Method of removing scale and inhibiting oxidation in processed sheet metal
Abstract
A method of removing iron oxide scale from processed sheet metal, the method includes the steps of: providing a surface conditioning apparatus; and conditioning a surface of the processed sheet metal with the surface conditioning apparatus. In general, the iron oxide scale generally comprises three layers prior to surface conditioning: a wustite layer, a magnetite layer, and a hematite layer. The wustite layer is bonded to a base metal substrate of the processed sheet metal. The magnetite layer is bonded to the wustite layer, and the hematite layer is bonded to the magnetite layer. The surface conditioning apparatus has at least one surface conditioning member.

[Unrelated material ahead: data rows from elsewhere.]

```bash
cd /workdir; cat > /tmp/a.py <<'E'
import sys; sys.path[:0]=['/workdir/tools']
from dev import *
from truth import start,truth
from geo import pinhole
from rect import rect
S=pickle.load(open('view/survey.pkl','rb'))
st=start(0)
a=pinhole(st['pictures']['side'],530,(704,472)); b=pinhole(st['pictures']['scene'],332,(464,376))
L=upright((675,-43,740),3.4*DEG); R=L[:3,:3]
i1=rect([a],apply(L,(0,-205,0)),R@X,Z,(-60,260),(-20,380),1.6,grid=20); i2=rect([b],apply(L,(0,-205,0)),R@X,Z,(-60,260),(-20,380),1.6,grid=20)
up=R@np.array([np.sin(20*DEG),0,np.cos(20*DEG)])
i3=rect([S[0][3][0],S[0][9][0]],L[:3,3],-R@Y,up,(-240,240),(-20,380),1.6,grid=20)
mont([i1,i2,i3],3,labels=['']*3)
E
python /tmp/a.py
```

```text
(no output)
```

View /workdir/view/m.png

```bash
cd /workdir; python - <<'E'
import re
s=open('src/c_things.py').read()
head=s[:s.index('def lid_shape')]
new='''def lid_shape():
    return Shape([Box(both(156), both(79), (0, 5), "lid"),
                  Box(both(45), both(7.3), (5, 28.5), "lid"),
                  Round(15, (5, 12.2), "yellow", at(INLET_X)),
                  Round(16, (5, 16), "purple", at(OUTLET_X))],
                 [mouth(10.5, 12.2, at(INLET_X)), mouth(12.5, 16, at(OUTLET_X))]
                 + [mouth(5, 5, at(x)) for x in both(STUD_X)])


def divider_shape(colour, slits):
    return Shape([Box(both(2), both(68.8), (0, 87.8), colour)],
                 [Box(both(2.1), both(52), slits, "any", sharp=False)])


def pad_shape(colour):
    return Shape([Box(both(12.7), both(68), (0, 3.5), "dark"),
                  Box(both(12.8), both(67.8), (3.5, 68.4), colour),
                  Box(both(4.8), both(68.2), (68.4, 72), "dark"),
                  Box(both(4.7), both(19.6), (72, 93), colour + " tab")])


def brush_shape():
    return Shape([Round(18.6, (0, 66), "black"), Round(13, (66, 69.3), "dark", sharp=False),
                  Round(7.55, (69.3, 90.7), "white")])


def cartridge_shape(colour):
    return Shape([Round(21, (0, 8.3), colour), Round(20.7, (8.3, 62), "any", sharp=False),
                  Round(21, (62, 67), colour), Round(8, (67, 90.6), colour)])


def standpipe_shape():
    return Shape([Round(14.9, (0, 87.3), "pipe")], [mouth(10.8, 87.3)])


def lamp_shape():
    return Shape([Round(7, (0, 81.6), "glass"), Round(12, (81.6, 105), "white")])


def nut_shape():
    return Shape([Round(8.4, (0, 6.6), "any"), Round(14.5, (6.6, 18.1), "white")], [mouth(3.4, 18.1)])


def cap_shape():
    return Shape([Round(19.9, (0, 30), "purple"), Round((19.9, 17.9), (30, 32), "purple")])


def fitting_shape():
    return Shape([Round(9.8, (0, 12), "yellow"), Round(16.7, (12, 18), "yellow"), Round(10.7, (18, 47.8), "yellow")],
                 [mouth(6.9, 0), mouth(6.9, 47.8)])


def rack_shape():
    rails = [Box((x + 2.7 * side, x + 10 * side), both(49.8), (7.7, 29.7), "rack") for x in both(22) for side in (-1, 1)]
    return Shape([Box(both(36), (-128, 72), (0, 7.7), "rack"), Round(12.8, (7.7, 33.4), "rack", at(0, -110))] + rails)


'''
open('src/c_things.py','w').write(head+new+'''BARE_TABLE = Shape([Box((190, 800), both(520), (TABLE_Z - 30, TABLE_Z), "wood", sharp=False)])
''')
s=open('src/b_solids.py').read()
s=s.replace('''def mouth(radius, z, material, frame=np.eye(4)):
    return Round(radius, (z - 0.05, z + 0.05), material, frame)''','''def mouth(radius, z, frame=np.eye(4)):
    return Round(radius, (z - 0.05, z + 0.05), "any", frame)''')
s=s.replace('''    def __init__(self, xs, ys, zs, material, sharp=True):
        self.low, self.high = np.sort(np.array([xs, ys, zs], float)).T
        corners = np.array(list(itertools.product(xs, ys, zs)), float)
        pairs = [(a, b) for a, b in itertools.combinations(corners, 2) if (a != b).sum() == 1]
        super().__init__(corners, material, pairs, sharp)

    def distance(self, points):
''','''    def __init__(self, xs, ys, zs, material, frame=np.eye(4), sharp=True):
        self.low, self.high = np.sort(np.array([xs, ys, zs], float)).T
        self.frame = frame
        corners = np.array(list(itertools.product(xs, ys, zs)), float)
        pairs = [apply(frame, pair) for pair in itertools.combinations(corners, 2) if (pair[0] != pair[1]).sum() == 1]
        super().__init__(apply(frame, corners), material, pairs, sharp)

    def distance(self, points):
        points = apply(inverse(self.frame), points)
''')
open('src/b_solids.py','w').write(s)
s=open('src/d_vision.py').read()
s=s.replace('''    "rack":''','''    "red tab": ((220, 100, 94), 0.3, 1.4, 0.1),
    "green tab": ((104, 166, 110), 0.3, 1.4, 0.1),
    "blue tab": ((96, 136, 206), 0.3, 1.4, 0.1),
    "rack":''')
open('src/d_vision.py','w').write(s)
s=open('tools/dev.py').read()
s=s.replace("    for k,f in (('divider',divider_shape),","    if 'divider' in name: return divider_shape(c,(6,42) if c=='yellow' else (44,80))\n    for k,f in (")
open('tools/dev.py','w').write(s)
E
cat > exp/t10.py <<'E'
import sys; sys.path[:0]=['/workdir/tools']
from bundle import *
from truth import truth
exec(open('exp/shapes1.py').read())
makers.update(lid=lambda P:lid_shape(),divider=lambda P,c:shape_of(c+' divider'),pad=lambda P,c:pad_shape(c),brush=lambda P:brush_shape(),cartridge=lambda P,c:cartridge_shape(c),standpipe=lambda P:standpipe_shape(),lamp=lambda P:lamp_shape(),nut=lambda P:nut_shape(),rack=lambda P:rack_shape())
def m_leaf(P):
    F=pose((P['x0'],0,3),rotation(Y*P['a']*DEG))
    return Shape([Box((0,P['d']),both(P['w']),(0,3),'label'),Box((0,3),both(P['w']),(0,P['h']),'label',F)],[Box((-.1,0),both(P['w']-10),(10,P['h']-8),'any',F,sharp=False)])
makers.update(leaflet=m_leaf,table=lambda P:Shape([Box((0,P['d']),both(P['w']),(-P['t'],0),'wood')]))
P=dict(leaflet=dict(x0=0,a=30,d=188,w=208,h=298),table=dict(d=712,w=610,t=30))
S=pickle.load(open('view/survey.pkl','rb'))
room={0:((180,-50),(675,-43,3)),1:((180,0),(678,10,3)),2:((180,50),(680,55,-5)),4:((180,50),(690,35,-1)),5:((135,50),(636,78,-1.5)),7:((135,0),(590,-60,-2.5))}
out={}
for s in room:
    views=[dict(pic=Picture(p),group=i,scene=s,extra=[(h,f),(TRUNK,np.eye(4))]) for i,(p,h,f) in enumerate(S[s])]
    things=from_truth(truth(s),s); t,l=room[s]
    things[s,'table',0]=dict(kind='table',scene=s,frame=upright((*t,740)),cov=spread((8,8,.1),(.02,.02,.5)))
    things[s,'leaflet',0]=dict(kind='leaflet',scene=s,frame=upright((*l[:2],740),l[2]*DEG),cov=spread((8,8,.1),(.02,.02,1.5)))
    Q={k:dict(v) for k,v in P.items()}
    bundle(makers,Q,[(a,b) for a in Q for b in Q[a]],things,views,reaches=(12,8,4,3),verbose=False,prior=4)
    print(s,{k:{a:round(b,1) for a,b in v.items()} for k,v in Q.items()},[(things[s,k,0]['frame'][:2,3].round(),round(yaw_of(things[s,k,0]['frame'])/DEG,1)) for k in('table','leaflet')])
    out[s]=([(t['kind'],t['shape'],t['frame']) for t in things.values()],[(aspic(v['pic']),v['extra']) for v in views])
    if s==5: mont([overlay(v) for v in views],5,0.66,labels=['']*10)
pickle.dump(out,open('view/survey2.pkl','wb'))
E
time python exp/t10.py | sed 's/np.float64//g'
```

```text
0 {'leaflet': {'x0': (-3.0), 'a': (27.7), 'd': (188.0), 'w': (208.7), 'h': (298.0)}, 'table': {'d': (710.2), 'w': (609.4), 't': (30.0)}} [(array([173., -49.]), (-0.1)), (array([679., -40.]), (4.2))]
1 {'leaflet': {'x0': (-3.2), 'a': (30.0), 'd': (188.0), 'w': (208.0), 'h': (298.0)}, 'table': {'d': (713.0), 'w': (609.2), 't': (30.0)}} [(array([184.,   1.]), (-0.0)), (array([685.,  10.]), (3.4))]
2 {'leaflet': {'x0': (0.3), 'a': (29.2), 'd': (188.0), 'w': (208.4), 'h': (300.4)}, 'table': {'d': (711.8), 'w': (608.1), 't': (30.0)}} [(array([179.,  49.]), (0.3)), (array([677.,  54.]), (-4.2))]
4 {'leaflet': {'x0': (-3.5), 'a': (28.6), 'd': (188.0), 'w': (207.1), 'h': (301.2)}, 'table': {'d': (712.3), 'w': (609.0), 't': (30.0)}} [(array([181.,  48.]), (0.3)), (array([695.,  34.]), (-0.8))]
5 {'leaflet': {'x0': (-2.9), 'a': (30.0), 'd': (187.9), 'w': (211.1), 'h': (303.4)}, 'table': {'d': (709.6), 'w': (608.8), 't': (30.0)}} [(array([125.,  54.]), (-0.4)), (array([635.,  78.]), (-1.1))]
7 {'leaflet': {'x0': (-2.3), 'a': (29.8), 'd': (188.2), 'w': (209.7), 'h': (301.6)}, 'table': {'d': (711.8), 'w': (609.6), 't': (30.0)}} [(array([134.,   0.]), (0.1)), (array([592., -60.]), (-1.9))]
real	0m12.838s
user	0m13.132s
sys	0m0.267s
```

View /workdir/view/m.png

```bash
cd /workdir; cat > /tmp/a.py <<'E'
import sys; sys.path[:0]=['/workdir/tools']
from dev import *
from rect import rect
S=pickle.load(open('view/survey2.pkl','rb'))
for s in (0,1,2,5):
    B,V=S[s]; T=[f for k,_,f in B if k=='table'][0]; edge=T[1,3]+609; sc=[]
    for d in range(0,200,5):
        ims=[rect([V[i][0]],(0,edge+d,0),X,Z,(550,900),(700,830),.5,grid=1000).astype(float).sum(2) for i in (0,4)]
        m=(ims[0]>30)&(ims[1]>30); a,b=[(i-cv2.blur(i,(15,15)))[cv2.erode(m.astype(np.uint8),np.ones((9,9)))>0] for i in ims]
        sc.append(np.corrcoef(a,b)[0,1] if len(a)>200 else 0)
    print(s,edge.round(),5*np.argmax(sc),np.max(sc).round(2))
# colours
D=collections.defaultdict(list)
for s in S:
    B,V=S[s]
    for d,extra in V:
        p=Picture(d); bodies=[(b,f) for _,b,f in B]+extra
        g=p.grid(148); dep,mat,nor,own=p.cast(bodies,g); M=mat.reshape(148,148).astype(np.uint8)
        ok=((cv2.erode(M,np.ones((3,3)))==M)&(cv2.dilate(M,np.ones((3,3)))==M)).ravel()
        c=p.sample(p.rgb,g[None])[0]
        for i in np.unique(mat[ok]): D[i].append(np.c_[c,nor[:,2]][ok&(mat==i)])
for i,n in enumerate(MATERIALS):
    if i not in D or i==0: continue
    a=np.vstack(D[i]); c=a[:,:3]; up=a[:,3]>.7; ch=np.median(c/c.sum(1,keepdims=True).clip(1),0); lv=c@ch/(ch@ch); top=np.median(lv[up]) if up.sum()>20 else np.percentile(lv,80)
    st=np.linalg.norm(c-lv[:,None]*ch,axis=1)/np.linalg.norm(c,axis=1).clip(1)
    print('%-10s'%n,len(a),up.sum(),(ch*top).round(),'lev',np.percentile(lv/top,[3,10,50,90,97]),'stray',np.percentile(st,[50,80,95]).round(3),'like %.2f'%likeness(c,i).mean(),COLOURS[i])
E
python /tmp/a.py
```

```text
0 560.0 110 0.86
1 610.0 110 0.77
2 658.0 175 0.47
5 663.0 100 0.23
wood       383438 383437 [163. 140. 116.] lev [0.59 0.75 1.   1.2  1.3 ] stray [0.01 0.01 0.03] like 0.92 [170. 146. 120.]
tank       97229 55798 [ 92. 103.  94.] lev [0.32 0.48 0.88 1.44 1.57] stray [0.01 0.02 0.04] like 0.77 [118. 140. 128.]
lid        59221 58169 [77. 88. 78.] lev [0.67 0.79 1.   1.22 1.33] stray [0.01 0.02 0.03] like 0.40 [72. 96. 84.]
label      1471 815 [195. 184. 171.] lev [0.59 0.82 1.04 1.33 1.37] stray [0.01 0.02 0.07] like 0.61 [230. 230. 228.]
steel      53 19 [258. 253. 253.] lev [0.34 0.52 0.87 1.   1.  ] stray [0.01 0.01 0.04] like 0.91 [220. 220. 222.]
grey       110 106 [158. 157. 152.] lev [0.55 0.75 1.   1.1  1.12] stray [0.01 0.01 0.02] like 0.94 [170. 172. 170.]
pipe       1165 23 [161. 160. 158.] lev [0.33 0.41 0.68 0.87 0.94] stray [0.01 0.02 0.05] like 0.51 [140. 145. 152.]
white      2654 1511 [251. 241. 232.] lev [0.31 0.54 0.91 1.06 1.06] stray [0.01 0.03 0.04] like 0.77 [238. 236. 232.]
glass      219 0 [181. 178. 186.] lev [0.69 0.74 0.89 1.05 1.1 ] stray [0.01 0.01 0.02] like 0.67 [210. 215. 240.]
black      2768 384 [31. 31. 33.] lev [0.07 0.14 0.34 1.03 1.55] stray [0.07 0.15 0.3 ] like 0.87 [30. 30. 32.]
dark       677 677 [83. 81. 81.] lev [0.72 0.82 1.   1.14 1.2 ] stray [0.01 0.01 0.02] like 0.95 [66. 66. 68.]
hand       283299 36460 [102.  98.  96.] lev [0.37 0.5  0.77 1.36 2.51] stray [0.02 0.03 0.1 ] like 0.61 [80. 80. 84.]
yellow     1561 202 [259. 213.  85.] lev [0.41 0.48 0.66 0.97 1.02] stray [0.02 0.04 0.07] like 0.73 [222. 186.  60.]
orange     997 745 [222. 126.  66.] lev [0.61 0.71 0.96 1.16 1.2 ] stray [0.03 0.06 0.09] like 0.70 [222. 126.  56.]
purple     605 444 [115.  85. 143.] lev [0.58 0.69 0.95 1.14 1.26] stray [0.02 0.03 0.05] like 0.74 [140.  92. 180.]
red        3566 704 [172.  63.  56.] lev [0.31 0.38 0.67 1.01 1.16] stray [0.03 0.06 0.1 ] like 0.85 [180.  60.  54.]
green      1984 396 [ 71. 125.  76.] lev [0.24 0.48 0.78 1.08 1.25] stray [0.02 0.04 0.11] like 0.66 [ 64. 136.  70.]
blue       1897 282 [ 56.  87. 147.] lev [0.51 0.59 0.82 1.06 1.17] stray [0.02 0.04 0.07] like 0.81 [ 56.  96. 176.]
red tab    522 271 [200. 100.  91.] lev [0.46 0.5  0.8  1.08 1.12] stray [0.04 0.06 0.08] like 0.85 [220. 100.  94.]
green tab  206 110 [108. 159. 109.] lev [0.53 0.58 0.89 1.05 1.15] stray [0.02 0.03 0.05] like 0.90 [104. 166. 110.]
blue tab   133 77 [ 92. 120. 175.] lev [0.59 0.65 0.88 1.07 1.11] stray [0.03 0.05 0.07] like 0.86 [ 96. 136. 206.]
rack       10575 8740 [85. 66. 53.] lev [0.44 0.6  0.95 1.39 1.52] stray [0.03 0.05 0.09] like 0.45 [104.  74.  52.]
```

The step of conditioning the surface of the processed sheet metal includes bringing the at least one surface conditioning member into engagement with the surface of the sheet metal. The surface conditioning member is brought into engagement with the surface in a manner to remove substantially all of the hematite and magnetite layers from the surface, and in a manner to remove some but not all of the wustite layer from the surface, so that a portion of the wustite layer remains bonded to the base metal substrate of the processed sheet metal after surface conditioning.
Claims
exact text as granted — not AI-modifiedWhat is claimed is:
1. A method of removing iron oxide scale from processed sheet metal, wherein the iron oxide scale generally comprises a wustite layer that is bonded to a base metal substrate of the processed sheet metal, a magnetite layer that is bonded to the wustite layer, and a hematite layer that is bonded to the magnetite layer, the method comprising the steps of:
providing a surface conditioning apparatus having at least one surface conditioning member; and
conditioning a surface of the processed sheet metal with the surface conditioning apparatus by bringing the at least one surface conditioning member into engagement with the surface of the sheet metal in a manner to remove substantially all of the hematite and magnetite layers from the surface, and in a manner to remove less than substantially all of the wustite layer from the surface so that a portion of the wustite layer remains bonded to the base metal substrate of the processed sheet metal.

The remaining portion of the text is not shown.